После таких обвинений спор становился на политические рельсы и прекращался только с закрытием парикмахерской.

Поскольку в этих дискуссиях Владимир Иванович, главным образом, брал горячностью и верх обычно оставался за Мендельсоном, на третьем месяце ученичества он получил прибавку. Прибавка была грошовая, и тем не менее у Владимира Ивановича впервые в жизни появилась возможность сделать какое-никакое приобретение. В день получки он отправился к бывшему «Мюру и Мерилизу», который сейчас называется Центральным универсальным магазином, долго присматривался к товару и в конце концов сделал покупки: отцу он купил деревянный мундштук, а себе — ремешок с набором.

4

Владимир Иванович ходил в учениках до осени 1930 года, а затем вдруг навсегда распростился с парикмахерской Мендельсона и уехал строить Магнитогорск. Явившись в те края, где этому исполину будущего суждено было вскорости возникнуть из ничего, Владимир Иванович нанялся подручным каменщика на строительстве Соцгородка.

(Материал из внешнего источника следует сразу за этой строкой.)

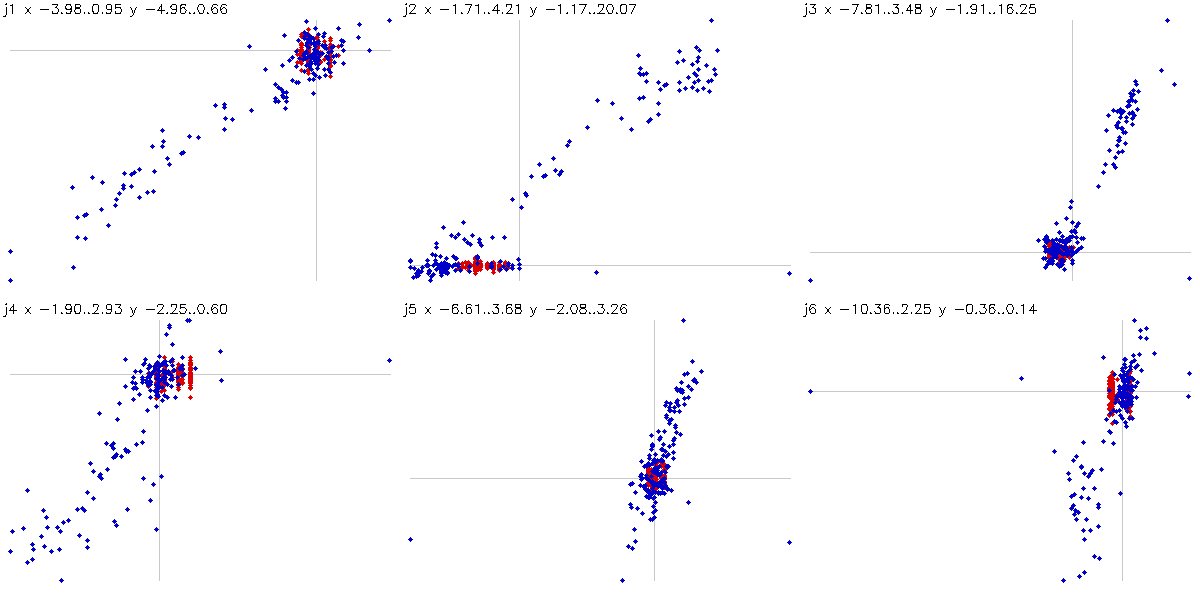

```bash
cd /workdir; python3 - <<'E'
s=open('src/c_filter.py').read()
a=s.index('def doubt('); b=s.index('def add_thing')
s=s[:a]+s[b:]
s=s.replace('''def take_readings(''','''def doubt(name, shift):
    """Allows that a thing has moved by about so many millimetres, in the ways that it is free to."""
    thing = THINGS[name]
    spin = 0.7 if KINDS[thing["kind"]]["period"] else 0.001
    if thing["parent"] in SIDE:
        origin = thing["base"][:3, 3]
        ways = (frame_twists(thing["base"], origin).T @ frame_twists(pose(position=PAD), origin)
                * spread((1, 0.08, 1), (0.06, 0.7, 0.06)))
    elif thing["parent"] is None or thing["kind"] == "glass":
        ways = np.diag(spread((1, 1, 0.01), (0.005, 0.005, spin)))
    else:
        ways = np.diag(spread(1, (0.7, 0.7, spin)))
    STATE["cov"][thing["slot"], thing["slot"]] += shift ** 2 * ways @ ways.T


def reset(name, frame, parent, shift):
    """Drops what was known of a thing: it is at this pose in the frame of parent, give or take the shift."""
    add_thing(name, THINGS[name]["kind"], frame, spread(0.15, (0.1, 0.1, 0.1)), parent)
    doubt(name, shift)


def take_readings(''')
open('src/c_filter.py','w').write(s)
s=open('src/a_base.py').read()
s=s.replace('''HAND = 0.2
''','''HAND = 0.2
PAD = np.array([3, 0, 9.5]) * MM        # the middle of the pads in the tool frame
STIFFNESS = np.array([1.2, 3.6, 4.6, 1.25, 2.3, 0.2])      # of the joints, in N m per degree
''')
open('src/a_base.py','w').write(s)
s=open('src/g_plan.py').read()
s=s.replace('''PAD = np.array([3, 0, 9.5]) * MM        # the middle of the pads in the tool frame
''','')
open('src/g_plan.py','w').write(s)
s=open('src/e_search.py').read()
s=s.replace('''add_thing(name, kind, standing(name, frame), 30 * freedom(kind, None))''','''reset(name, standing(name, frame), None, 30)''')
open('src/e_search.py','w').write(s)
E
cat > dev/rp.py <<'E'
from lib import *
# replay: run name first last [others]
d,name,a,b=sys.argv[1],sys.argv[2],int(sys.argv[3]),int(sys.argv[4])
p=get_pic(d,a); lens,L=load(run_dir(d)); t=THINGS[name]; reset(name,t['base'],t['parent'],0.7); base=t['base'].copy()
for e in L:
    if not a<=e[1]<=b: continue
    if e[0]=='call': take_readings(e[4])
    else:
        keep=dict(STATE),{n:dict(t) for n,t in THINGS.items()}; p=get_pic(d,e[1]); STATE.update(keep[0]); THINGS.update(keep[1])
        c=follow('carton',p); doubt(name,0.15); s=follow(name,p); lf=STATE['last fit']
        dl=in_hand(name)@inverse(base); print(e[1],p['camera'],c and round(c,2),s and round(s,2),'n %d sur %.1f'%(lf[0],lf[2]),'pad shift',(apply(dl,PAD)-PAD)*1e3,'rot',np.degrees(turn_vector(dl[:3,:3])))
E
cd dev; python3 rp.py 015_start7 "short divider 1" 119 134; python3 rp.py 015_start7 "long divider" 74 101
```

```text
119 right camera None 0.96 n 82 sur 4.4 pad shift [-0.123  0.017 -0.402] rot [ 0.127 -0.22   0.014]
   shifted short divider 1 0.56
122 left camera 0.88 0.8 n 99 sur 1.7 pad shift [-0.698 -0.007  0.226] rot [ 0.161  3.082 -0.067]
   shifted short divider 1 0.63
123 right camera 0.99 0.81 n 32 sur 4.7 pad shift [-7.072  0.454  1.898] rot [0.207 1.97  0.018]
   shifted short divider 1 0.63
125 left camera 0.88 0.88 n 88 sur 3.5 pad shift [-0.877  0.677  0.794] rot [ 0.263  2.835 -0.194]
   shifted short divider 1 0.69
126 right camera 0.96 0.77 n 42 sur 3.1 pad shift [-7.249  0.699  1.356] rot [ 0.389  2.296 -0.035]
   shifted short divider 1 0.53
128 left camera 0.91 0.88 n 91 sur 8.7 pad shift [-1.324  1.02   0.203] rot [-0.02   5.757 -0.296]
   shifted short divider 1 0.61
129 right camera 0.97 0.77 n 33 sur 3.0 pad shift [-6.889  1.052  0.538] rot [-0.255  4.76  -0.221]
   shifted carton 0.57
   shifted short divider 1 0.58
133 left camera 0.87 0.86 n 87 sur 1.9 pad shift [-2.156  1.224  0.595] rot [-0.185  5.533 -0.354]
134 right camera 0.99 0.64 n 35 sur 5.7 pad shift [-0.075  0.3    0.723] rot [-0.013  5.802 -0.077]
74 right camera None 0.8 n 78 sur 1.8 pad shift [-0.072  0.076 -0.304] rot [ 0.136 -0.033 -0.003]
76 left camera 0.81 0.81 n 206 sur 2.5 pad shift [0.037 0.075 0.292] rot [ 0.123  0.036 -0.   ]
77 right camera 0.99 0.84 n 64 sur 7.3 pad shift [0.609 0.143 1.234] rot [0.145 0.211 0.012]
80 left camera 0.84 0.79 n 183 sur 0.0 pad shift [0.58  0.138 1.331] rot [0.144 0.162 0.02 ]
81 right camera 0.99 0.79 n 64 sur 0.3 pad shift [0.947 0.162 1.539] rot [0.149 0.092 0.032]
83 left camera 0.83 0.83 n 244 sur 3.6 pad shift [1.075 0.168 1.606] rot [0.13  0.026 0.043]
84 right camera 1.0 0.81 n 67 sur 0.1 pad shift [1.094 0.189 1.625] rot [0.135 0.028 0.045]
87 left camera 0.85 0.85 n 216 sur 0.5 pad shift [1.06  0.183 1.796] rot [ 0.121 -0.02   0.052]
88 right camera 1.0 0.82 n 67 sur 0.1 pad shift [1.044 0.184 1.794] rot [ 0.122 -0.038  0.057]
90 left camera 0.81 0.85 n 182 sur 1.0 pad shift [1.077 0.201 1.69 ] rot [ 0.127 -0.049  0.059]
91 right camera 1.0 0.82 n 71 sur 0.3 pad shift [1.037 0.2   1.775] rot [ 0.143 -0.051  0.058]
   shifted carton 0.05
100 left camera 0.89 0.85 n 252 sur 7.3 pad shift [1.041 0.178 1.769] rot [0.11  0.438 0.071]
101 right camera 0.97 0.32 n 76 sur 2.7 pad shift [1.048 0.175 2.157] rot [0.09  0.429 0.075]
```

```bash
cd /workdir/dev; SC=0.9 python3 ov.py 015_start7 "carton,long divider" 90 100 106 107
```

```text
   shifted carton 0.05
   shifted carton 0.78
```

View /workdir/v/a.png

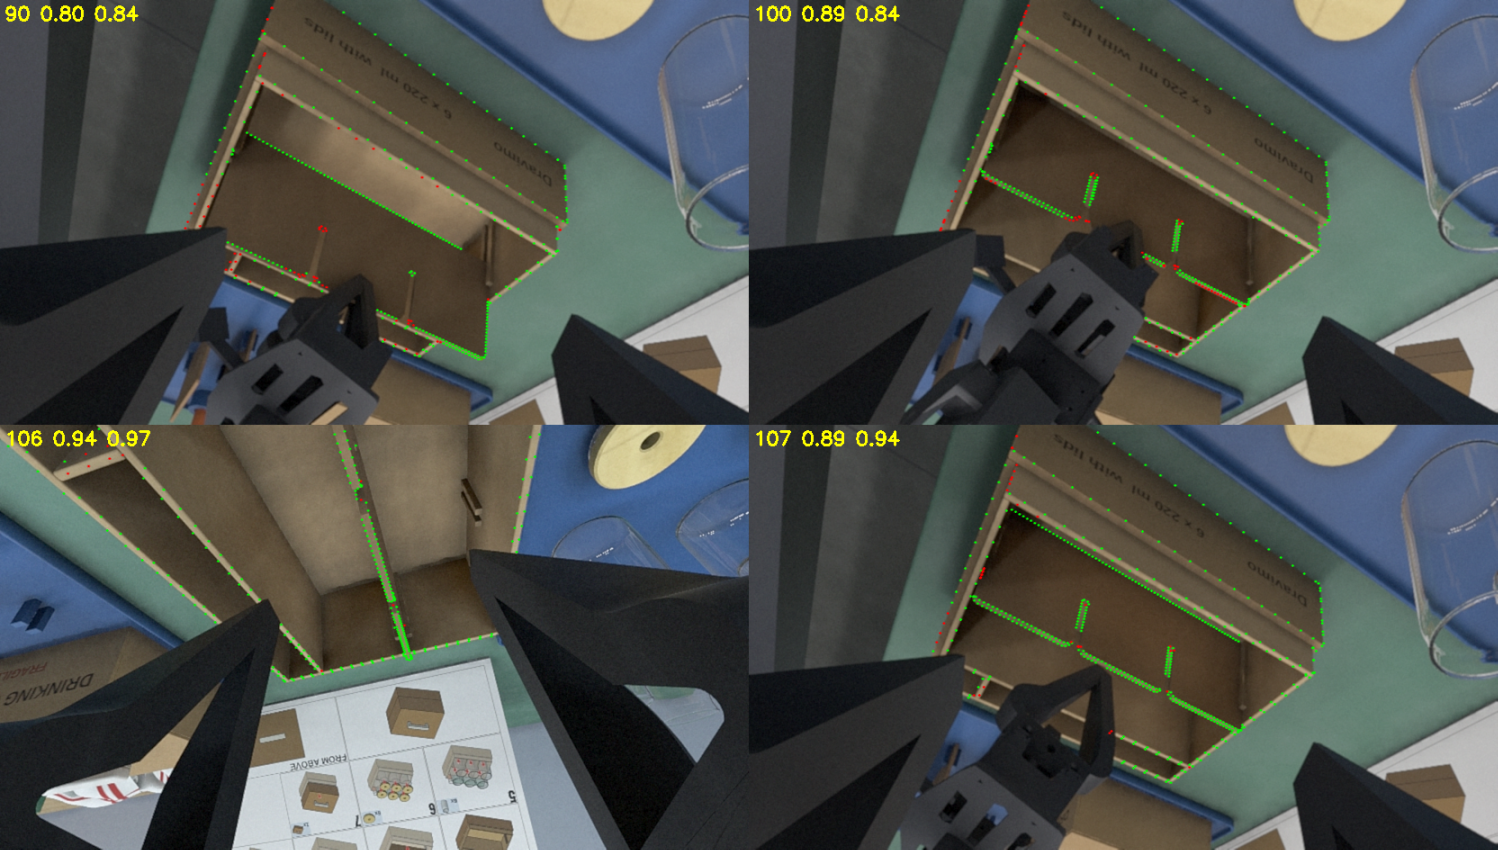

Надо сказать, что обязанности подручного вообще разнообразны и требуют расторопности. Он подносит каменщику кирпич, непременно помещая его под левую руку, подает раствор, бутит, то есть заполняет пространство между внешней и внутренней кладкой колотым кирпичом, расчесывает внешнюю кладку, удаляя лишний раствор в пазах и одновременно наводя неглубокие желобки, наконец, он мальчик на побегушках. Все это далось Владимиру Ивановичу без труда. Единственное, что долго ему не давалось, так это безропотно сносить от своего каменщика Ивана несусветную брань, что, между прочим, также входит в обязанности подручного.